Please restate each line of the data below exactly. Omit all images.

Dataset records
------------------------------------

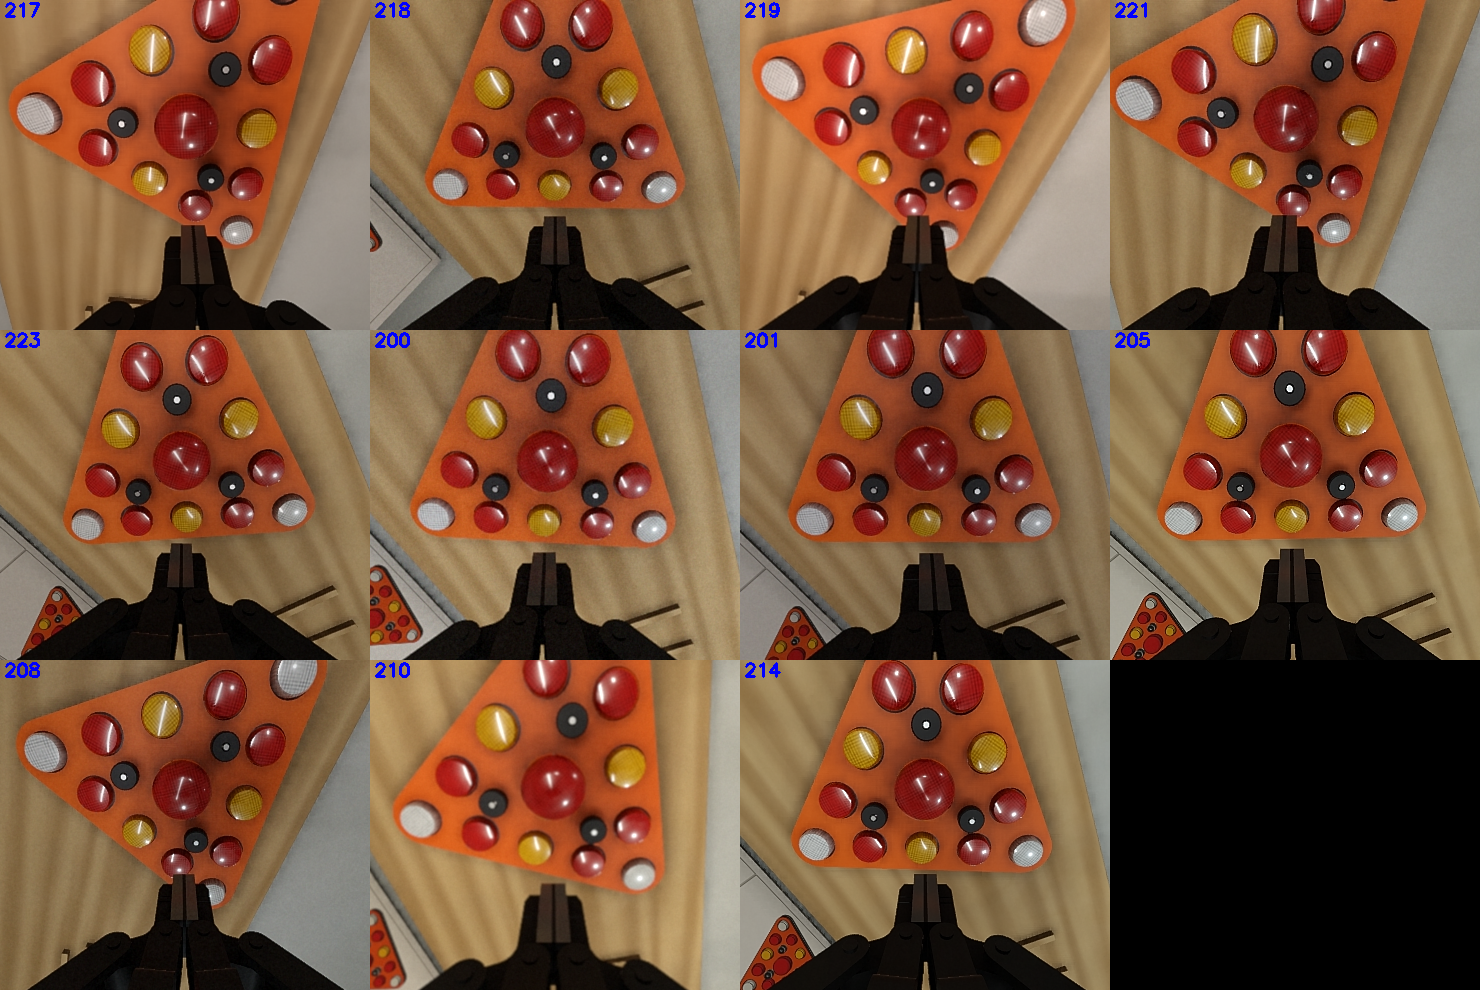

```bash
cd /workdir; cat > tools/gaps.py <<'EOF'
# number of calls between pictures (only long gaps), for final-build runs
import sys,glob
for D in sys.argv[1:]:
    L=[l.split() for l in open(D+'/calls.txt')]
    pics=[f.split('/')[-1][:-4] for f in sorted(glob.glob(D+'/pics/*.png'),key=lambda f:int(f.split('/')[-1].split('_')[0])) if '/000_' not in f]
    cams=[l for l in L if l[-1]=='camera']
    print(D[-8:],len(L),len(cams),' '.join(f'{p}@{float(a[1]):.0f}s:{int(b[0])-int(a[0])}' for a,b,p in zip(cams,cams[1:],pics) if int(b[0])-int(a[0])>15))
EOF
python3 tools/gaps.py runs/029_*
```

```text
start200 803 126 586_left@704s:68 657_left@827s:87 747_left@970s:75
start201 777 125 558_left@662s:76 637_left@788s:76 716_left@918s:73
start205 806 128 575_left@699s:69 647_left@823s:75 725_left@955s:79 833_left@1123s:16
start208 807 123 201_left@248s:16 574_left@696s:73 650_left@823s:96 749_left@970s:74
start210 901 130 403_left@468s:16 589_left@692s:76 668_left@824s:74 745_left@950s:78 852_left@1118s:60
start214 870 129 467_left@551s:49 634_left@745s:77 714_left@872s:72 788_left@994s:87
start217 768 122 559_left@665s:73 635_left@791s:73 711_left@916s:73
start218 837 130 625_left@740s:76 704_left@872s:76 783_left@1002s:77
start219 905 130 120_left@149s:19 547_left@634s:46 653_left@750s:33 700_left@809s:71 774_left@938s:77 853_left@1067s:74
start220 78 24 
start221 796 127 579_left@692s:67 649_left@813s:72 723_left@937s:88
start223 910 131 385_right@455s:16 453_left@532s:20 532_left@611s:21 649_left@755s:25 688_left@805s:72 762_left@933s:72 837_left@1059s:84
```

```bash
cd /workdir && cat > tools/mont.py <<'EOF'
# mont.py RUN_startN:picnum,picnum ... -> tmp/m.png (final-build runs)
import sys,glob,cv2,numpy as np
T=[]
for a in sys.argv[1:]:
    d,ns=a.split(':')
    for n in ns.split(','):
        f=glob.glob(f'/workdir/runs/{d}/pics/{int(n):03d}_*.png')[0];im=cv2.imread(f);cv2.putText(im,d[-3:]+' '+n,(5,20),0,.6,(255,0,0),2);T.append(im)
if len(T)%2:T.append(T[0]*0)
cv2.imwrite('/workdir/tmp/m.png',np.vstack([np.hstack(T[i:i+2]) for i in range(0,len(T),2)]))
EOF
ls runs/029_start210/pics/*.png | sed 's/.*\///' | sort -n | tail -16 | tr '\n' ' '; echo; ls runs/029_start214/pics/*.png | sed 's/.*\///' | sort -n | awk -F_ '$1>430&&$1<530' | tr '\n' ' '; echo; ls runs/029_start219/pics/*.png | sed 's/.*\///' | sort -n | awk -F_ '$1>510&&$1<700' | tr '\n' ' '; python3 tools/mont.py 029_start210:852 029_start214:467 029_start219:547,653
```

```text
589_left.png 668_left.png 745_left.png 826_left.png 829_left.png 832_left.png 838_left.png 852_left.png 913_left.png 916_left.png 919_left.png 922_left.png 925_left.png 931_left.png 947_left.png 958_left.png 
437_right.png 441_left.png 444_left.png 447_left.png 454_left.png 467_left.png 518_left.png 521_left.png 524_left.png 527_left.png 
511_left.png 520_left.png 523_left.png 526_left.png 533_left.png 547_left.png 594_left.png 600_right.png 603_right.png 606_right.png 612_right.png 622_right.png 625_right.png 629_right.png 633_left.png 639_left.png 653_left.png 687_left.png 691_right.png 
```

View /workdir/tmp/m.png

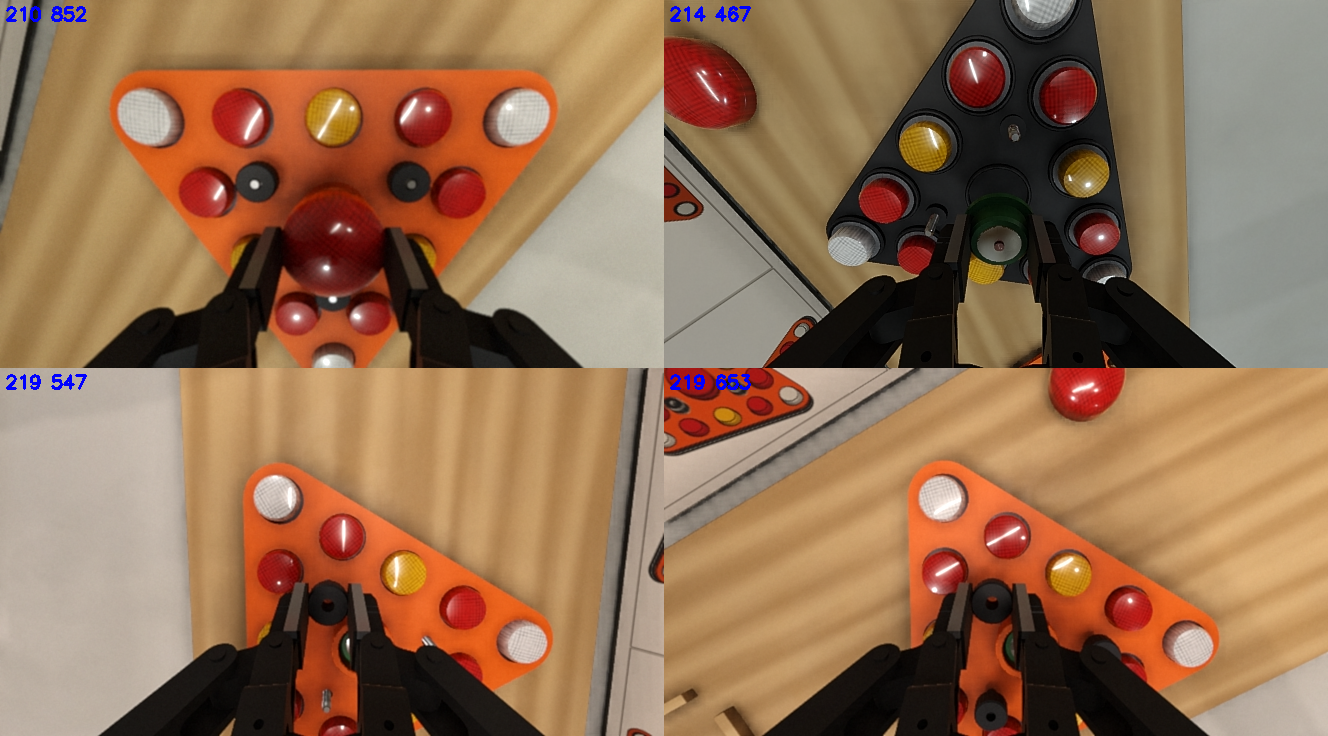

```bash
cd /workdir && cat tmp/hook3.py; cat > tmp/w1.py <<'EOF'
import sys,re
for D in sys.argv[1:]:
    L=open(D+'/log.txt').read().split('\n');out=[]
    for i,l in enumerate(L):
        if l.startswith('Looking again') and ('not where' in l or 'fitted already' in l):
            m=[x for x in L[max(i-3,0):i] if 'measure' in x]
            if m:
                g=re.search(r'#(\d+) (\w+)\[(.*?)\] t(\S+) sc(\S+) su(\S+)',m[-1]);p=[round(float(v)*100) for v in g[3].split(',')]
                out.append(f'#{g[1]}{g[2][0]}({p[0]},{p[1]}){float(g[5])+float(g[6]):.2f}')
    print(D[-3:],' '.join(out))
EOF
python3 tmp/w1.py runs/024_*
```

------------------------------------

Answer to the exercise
```bash
cd /workdir; cat > tools/gaps.py <<'EOF'
# number of calls between pictures (only long gaps), for final-build runs
import sys,glob
for D in sys.argv[1:]:
    L=[l.split() for l in open(D+'/calls.txt')]
    pics=[f.split('/')[-1][:-4] for f in sorted(glob.glob(D+'/pics/*.png'),key=lambda f:int(f.split('/')[-1].split('_')[0])) if '/000_' not in f]
    cams=[l for l in L if l[-1]=='camera']
    print(D[-8:],len(L),len(cams),' '.join(f'{p}@{float(a[1]):.0f}s:{int(b[0])-int(a[0])}' for a,b,p in zip(cams,cams[1:],pics) if int(b[0])-int(a[0])>15))
EOF
python3 tools/gaps.py runs/029_*
```

```text
start200 803 126 586_left@704s:68 657_left@827s:87 747_left@970s:75
start201 777 125 558_left@662s:76 637_left@788s:76 716_left@918s:73
start205 806 128 575_left@699s:69 647_left@823s:75 725_left@955s:79 833_left@1123s:16
start208 807 123 201_left@248s:16 574_left@696s:73 650_left@823s:96 749_left@970s:74
start210 901 130 403_left@468s:16 589_left@692s:76 668_left@824s:74 745_left@950s:78 852_left@1118s:60
start214 870 129 467_left@551s:49 634_left@745s:77 714_left@872s:72 788_left@994s:87
start217 768 122 559_left@665s:73 635_left@791s:73 711_left@916s:73
start218 837 130 625_left@740s:76 704_left@872s:76 783_left@1002s:77
start219 905 130 120_left@149s:19 547_left@634s:46 653_left@750s:33 700_left@809s:71 774_left@938s:77 853_left@1067s:74
start220 78 24 
start221 796 127 579_left@692s:67 649_left@813s:72 723_left@937s:88
start223 910 131 385_right@455s:16 453_left@532s:20 532_left@611s:21 649_left@755s:25 688_left@805s:72 762_left@933s:72 837_left@1059s:84
```

```bash
cd /workdir && cat > tools/mont.py <<'EOF'
# mont.py RUN_startN:picnum,picnum ... -> tmp/m.png (final-build runs)
import sys,glob,cv2,numpy as np
T=[]
for a in sys.argv[1:]:
    d,ns=a.split(':')
    for n in ns.split(','):
        f=glob.glob(f'/workdir/runs/{d}/pics/{int(n):03d}_*.png')[0];im=cv2.imread(f);cv2.putText(im,d[-3:]+' '+n,(5,20),0,.6,(255,0,0),2);T.append(im)
if len(T)%2:T.append(T[0]*0)
cv2.imwrite('/workdir/tmp/m.png',np.vstack([np.hstack(T[i:i+2]) for i in range(0,len(T),2)]))
EOF
ls runs/029_start210/pics/*.png | sed 's/.*\///' | sort -n | tail -16 | tr '\n' ' '; echo; ls runs/029_start214/pics/*.png | sed 's/.*\///' | sort -n | awk -F_ '$1>430&&$1<530' | tr '\n' ' '; echo; ls runs/029_start219/pics/*.png | sed 's/.*\///' | sort -n | awk -F_ '$1>510&&$1<700' | tr '\n' ' '; python3 tools/mont.py 029_start210:852 029_start214:467 029_start219:547,653
```

```text
589_left.png 668_left.png 745_left.png 826_left.png 829_left.png 832_left.png 838_left.png 852_left.png 913_left.png 916_left.png 919_left.png 922_left.png 925_left.png 931_left.png 947_left.png 958_left.png 
437_right.png 441_left.png 444_left.png 447_left.png 454_left.png 467_left.png 518_left.png 521_left.png 524_left.png 527_left.png 
511_left.png 520_left.png 523_left.png 526_left.png 533_left.png 547_left.png 594_left.png 600_right.png 603_right.png 606_right.png 612_right.png 622_right.png 625_right.png 629_right.png 633_left.png 639_left.png 653_left.png 687_left.png 691_right.png 
```

View /workdir/tmp/m.png


```bash
cd /workdir && cat tmp/hook3.py; cat > tmp/w1.py <<'EOF'
import sys,re
for D in sys.argv[1:]:
    L=open(D+'/log.txt').read().split('\n');out=[]
    for i,l in enumerate(L):
        if l.startswith('Looking again') and ('not where' in l or 'fitted already' in l):
            m=[x for x in L[max(i-3,0):i] if 'measure' in x]
            if m:
                g=re.search(r'#(\d+) (\w+)\[(.*?)\] t(\S+) sc(\S+) su(\S+)',m[-1]);p=[round(float(v)*100) for v in g[3].split(',')]
                out.append(f'#{g[1]}{g[2][0]}({p[0]},{p[1]}){float(g[5])+float(g[6]):.2f}')
    print(D[-3:],' '.join(out))
EOF
python3 tmp/w1.py runs/024_*
```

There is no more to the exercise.